Ein 2020 entdecktes vermeintlich schwarzes Loch hat sich jetzt als „Vampir“-Zweisternsystem herausgestellt. Das teilte die Europäischen Südsternwarte, kurz Eso, mit. Ein Team unter Leitung von Eso-Astronomen hatte das angebliche schwarze Loch im HR-6819-Sternsystem vor zwei Jahren entdeckt. HR 6819 befindet sich 1.000 Lichtjahre von der Erde entfernt – für galaktische Verhältnisse ist das vergleichsweise nah dran.
Zweifelnde Forscher:innen bilden Team mit Entdecker:innen
Damals wurde die Entdeckung von anderen Forscher:innen, beispielsweise von einem internationalen Team an der Katholieke Universiteit Leuven, kurz KU Leuven, in Belgien, angezweifelt. Sie haben sich mit Eso-Forscher:innen zusammengeschlossen. Gemeinsam haben sie das vermeintlich schwarze Loch schließlich doch nicht als solches identifiziert.
Einig waren sich die Forscher:innen gleich, dass es in dem System zwei Lichtquellen geben muss. Die Frage war jedoch, ob sie sich eng umkreisen oder weit voneinander entfernt sind. Ersteres würde für „stellaren Vampirismus“, bei dem ein Stern einen Großteil der Masse des anderen „frisst“, sprechen, Zweiteres für ein schwarzes Loch.
Zweisternsystem statt Dreisternsystem
Außerdem gingen die Eso-Forscher:innen für die Annahme des schwarzen Lochs von einem Dreisternsystem aus. Bei dem würde ein Stern näher um das vermeintlich schwarze Loch kreisen, während sich der andere Stern in einer weiteren Umlaufbahn befindet. Die Forscher:innen der KU Leuven rechneten mit einem Zweisternsystem. Ihre Annahme wurde schließlich bewiesen.

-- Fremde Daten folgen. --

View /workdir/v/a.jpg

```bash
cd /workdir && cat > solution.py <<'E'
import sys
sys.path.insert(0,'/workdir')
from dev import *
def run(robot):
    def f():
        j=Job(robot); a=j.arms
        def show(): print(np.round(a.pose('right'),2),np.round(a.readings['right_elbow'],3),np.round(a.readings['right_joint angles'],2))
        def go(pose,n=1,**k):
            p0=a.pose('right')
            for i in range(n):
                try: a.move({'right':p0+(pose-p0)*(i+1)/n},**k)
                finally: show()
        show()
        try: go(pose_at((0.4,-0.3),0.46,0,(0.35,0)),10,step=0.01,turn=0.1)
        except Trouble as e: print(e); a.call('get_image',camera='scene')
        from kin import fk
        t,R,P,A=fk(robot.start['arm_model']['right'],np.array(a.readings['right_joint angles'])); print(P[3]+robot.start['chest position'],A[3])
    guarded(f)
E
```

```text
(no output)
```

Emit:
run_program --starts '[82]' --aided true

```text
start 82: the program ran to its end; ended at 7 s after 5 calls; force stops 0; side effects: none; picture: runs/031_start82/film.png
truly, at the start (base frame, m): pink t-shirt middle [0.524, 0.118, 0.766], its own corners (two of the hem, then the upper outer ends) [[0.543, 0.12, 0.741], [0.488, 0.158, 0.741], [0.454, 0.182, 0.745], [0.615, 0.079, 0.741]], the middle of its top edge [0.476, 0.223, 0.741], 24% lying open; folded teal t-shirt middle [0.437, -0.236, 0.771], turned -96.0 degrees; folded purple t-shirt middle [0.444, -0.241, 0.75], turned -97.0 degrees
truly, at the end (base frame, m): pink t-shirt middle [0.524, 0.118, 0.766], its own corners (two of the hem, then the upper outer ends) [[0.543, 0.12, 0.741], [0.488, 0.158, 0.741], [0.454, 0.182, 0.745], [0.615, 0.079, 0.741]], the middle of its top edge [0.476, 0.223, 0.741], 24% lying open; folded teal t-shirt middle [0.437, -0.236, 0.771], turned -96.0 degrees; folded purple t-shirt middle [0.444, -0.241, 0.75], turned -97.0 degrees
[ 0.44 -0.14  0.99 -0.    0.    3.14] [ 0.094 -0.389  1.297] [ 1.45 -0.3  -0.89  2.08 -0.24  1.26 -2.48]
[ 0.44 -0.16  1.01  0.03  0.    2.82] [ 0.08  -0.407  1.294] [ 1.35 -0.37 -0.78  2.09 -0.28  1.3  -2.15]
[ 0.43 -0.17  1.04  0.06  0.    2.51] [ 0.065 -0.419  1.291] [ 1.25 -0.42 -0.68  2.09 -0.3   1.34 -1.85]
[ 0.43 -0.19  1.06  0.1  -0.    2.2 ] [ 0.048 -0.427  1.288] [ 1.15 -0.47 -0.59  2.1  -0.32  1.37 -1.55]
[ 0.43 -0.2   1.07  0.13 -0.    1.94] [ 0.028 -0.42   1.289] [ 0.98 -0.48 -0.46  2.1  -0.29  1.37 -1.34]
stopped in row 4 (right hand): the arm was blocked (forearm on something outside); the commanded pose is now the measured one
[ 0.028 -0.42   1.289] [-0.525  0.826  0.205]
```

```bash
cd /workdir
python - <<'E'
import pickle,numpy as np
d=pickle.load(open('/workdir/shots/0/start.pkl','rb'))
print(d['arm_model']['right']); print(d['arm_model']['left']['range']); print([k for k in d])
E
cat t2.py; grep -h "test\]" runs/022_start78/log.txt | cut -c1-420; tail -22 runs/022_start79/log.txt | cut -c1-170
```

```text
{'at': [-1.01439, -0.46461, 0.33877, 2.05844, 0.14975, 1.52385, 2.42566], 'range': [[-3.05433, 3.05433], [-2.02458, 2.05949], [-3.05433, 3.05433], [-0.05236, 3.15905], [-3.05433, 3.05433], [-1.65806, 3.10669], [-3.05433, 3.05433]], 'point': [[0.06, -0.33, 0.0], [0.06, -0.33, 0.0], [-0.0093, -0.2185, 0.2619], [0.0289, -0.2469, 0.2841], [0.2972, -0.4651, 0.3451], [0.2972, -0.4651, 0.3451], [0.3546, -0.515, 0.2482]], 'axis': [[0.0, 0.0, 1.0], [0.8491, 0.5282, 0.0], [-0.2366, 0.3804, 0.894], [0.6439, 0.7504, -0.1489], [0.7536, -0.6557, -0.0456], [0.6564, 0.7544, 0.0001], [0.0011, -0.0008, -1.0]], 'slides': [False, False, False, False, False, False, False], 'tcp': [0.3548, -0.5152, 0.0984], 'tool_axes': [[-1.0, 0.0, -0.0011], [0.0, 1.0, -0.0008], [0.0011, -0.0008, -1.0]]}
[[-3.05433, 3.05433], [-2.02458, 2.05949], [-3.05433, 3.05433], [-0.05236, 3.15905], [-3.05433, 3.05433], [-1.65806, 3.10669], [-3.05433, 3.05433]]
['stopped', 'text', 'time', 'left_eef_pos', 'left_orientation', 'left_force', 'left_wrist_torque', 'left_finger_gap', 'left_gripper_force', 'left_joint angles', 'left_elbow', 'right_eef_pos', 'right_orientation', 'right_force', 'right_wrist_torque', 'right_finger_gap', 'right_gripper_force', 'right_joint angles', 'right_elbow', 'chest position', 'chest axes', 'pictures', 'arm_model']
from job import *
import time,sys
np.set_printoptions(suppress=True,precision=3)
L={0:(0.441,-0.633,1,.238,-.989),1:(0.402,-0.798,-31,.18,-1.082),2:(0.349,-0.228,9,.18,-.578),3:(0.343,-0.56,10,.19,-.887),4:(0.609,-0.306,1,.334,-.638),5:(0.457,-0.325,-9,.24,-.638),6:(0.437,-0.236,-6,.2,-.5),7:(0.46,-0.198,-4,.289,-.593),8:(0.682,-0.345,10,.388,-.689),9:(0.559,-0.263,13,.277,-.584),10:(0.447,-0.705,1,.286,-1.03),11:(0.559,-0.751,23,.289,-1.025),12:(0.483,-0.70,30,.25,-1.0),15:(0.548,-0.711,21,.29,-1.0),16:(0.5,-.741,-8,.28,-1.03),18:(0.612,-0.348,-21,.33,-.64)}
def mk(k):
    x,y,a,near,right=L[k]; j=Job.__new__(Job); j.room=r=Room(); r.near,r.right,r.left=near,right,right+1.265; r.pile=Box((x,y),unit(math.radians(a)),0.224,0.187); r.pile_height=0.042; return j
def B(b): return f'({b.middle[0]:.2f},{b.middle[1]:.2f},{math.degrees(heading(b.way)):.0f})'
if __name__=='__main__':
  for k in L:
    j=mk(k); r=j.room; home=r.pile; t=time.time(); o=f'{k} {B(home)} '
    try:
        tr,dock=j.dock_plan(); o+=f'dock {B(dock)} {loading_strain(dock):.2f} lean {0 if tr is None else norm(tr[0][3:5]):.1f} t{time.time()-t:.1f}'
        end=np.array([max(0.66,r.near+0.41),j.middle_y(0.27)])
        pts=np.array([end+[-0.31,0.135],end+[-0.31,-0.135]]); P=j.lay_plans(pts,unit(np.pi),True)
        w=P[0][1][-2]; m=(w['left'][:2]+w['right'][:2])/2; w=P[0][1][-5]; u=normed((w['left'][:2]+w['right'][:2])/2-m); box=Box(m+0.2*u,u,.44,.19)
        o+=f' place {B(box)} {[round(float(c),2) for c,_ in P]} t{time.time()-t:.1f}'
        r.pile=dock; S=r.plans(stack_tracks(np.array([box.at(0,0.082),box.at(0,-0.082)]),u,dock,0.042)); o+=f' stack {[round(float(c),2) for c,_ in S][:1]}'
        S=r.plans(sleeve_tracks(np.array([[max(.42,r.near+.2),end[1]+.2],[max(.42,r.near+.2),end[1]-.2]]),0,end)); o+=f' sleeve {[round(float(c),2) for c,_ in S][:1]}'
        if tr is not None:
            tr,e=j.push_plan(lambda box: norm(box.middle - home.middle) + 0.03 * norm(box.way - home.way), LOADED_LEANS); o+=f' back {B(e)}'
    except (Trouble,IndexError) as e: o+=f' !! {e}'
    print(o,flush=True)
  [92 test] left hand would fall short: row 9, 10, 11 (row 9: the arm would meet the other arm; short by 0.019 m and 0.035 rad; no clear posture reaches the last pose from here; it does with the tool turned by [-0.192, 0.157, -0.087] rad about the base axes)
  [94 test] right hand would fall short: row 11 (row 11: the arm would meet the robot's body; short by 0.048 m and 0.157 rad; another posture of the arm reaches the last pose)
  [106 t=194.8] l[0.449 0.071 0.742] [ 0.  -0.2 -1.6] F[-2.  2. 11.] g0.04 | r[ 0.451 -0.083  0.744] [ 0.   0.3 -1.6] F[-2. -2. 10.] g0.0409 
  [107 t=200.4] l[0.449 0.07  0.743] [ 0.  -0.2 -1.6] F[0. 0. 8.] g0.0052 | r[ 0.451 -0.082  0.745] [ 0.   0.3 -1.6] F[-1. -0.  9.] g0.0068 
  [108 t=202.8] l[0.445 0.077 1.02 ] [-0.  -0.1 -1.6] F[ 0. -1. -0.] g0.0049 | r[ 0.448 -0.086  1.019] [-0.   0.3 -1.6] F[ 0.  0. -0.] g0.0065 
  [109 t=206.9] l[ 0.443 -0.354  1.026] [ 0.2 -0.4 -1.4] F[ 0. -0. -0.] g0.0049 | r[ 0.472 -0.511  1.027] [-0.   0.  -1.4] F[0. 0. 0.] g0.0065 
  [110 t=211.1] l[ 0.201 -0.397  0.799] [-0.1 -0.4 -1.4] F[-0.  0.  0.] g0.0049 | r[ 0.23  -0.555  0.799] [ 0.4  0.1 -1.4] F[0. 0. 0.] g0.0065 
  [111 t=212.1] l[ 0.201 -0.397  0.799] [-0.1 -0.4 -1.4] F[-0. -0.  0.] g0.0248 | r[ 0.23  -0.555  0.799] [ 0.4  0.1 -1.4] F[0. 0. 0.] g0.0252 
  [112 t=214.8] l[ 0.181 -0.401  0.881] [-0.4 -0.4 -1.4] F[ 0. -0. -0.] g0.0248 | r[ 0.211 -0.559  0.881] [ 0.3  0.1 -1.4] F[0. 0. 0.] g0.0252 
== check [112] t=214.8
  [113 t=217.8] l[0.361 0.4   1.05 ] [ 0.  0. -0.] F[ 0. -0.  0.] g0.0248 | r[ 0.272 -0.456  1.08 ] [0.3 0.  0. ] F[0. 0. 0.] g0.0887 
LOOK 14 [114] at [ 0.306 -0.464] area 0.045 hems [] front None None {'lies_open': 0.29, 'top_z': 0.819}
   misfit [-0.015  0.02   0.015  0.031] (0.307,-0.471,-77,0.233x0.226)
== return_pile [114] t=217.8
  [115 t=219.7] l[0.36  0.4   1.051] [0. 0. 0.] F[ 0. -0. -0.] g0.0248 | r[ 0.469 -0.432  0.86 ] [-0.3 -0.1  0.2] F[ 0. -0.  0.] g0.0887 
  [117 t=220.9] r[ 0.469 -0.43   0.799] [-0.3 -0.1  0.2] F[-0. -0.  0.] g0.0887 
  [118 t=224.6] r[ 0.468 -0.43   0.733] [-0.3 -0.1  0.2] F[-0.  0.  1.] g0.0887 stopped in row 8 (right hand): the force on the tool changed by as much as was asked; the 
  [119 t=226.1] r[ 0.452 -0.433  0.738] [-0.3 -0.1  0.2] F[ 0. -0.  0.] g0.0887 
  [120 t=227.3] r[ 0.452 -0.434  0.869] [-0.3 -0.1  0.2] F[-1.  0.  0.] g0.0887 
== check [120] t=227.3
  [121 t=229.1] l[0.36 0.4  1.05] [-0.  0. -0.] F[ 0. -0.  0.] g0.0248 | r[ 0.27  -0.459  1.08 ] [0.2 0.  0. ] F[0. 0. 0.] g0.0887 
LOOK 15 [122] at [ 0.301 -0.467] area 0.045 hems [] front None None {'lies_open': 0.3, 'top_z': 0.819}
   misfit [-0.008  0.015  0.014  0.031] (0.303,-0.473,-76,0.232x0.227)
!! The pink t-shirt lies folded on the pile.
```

Das neue Ergebnis: In HR 6819 befindet sich ein Doppelsternsystem – ohne schwarzes Loch. Die Entdeckung ist also ein „Vampir“-Zweisternsystem. Der Begriff „Vampir“ ist dabei Programm: Dabei saugt der „fressende“ Stern die Atmosphäre des zweiten Sterns ab – umgangssprachlich auch „stellarer Vampirismus“ genannt.
„Fressen“ sorgt für Auffälligkeiten im Lichtspektrum
„Während der Spenderstern einen Teil seines Materials verlor, begann der Empfängerstern, sich schneller zu drehen“, erklärt Julia Bodensteiner, eine der Autorinnen der neuen Studie. Die ungewöhnlich schnelle Drehung kommt durch das „Fressen“. Das Material, was dabei angesaugt wird, sorgt für Auffälligkeiten im Lichtspektrum.
Als 2020 die Forscher:innen das vermeintlich schwarze Loch entdeckten, muss dieses Phänomen kurz vorher passiert sein. Gedeutet wurden die Auffälligkeiten als Hinweise auf ein schwarzes Loch – die sind nämlich, sofern sie nicht gerade einen Stern verschlingen, schwer zu erkennen und nahezu unsichtbar.
„Vampir“-Zweisternsystem soll weiter beobachtet werden
Zudem ist die Phase des „Stern-Fressens“ extrem kurz und auch schwer zu erkennen. Im Nachhinein konnten die Forscher:innen nun jedoch das Phänomen entdecken – und fanden das „Vampir“-Zweisternsystem. Mit dem wollen sie sich jetzt auch weiter beschäftigen und weiteres Wissen über Doppelsternsysteme sammeln.